Володя курил, дым не торопился рассеиваться, застревая в ловушках листьев и веток. Он что-то спрашивал, а Мерген отвечал. Говорил медленно, словно занятие это было ему в новинку. Казалось, он выдавливает слова из себя, как из тюбика, где они лежат строго друг за другом и появляться могут только по одному.
Митька не прислушивался к их разговору. Он не знал, к чему относились первые понятые им слова Мергена. И никто бы уже не мог узнать этого, потому что даже сам Мерген уже забыл все то, что еще недавно так отчетливо видел; и очень удивился бы, если бы ему сказали, что он произнес такую-то фразу. Однако Митька отнес слова на свой счет, вспомнил пастуха, насупился, исподлобья рассматривая листву, камни, обломки веток на тропе… Он чувствовал смутную вину, но не стал бы в ней признаваться. Конечно, и за водой можно было сходить, и вообще… Он и раньше знал, что здесь, в горах, своя жизнь, свои представления обо всем; он и раньше знал, что следует стараться принимать эти представления такими, какие они есть, подстраиваться под них… Он взглянул на Мергена — тот уже порозовел немного.
Митька поднялся, побрел по тропе вперед. Поднял обломок кремешка, потер о штаны. Наткнулся на песчаную полянку. Стал присматриваться и скоро нашел то, что искал — несколько вороночек одна возле другой. Они были небольшими, глубиной в спичку. Митька походил вокруг них, шаря глазами по песку, натыкаясь на какие-то черненькие пятнышки, но все это было не то, не то… И вот увидел наконец большого жилистого муравья, длинного, стремительного. Митька хлопнул его ладонью, поймал и, осторожно взяв пальцами, бросил в воронку. Лев (там жил муравьиный лев) бесновался в своем укрытии, стреляя песчинками вверх, чтобы вернее завалить добычу к себе, цапнуть за ногу челюстями и утянуть в песок, как в воду. Однако Митькин муравей был из боевых: поначалу растерявшись, он затем единым махом вылетел из воронки и поспешным пунктиром помчался наутек. Митька снова его схватил, бормоча что-то увещевающее, сунул в ловушку… Так было три или четыре раза, и всякий раз перед тем, как бросить муравья льву, Митька бормотал, осторожно сжимая его пальцами:
— Ну все, ладно… Вот последний раз — и все… Убежишь — не буду больше ловить.
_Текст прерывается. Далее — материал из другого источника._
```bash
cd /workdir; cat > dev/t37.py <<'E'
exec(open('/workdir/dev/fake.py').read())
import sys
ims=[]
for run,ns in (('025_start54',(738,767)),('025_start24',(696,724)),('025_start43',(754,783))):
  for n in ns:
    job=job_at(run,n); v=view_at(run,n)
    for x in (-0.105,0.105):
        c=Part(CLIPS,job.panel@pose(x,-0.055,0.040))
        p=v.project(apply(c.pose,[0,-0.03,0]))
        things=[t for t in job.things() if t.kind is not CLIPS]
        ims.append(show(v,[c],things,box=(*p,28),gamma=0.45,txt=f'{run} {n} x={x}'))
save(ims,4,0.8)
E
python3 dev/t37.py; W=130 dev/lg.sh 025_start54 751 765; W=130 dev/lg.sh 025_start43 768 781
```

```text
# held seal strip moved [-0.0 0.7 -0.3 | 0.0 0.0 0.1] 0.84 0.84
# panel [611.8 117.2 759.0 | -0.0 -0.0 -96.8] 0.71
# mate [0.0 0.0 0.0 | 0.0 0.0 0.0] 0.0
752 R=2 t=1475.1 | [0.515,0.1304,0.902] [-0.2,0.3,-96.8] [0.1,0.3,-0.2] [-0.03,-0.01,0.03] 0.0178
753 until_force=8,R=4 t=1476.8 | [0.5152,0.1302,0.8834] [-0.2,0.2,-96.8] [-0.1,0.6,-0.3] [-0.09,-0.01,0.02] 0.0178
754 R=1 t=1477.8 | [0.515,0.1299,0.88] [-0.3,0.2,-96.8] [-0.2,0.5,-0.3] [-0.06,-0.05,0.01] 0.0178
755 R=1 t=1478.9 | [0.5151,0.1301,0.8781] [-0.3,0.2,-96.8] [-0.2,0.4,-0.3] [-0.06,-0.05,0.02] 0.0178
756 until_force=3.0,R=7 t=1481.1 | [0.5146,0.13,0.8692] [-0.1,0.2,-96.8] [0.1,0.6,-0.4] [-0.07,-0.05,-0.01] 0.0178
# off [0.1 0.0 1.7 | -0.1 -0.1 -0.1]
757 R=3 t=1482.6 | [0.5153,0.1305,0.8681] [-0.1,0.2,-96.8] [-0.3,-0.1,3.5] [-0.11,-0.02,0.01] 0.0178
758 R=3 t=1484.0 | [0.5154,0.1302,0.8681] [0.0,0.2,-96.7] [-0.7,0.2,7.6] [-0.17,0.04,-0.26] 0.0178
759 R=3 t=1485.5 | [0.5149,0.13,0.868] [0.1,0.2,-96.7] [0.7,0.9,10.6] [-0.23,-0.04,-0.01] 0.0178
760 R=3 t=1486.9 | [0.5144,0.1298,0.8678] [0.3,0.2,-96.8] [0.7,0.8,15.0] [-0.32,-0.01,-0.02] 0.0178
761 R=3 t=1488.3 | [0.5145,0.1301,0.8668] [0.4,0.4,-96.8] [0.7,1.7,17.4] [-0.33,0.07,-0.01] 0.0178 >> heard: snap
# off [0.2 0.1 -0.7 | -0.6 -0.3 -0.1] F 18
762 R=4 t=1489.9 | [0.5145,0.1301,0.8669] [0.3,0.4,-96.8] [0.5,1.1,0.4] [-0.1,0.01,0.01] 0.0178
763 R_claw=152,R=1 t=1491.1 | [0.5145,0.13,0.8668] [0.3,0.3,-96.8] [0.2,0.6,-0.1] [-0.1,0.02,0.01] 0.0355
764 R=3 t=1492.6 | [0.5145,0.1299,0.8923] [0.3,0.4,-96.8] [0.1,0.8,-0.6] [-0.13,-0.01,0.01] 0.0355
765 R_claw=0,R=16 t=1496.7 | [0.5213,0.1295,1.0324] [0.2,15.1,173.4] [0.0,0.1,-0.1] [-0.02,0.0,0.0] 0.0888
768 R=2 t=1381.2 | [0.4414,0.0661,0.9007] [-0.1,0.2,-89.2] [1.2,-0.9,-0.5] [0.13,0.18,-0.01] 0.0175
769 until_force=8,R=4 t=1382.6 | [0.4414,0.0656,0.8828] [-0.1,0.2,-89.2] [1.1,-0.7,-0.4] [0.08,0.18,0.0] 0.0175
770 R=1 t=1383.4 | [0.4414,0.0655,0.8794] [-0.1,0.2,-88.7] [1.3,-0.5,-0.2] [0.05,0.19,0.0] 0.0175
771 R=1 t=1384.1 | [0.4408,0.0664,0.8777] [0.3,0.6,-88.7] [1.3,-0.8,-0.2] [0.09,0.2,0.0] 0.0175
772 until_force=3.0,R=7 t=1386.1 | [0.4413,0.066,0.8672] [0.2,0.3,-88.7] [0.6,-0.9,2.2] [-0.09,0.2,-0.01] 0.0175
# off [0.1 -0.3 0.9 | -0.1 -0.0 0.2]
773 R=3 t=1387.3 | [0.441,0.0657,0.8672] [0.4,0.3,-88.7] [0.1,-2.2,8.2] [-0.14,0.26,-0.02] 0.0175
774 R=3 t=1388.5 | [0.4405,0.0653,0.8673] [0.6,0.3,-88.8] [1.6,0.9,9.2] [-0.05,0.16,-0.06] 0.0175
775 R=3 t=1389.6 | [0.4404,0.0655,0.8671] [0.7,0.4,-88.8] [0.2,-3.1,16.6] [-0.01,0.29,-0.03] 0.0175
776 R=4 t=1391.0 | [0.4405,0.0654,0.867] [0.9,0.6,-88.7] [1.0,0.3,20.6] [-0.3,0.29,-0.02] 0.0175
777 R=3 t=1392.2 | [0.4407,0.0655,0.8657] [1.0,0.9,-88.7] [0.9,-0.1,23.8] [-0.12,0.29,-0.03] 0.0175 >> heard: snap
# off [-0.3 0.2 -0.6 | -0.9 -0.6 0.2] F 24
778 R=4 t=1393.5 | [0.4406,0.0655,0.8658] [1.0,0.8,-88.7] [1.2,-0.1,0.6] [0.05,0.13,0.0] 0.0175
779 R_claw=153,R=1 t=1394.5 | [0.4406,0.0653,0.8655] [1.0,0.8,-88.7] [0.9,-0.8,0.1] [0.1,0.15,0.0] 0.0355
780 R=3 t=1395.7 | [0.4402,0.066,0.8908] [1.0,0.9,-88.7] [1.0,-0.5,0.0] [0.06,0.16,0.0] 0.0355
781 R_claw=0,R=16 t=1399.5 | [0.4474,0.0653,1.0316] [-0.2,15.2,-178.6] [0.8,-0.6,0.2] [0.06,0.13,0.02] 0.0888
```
Вот опять он выбрался — черный, злой, жилистый, ускользающий от смерти. Митька потянулся к нему, но рука замерла в воздухе, потому что он услышал:
— Эй, Митя! Где ты там! Поехали!..
Они уже сидели в седлах. Орлика Володя держал в поводу.
Вот ведь сколько раз он уже решал про себя — не будет торопиться! И Володя все время говорит: не торопись! И Мызин толкует то же. А у него опять от спешки руки подрагивают!
Митька перехватывает повод, делает два шага и сует ногу в стремя…
Земля уходит вниз, и он — не по правилам, забыв и на этот раз все, чему учили, — снова оказывается в седле, слыша только, как стучит и колотится нетерпеливое сердце.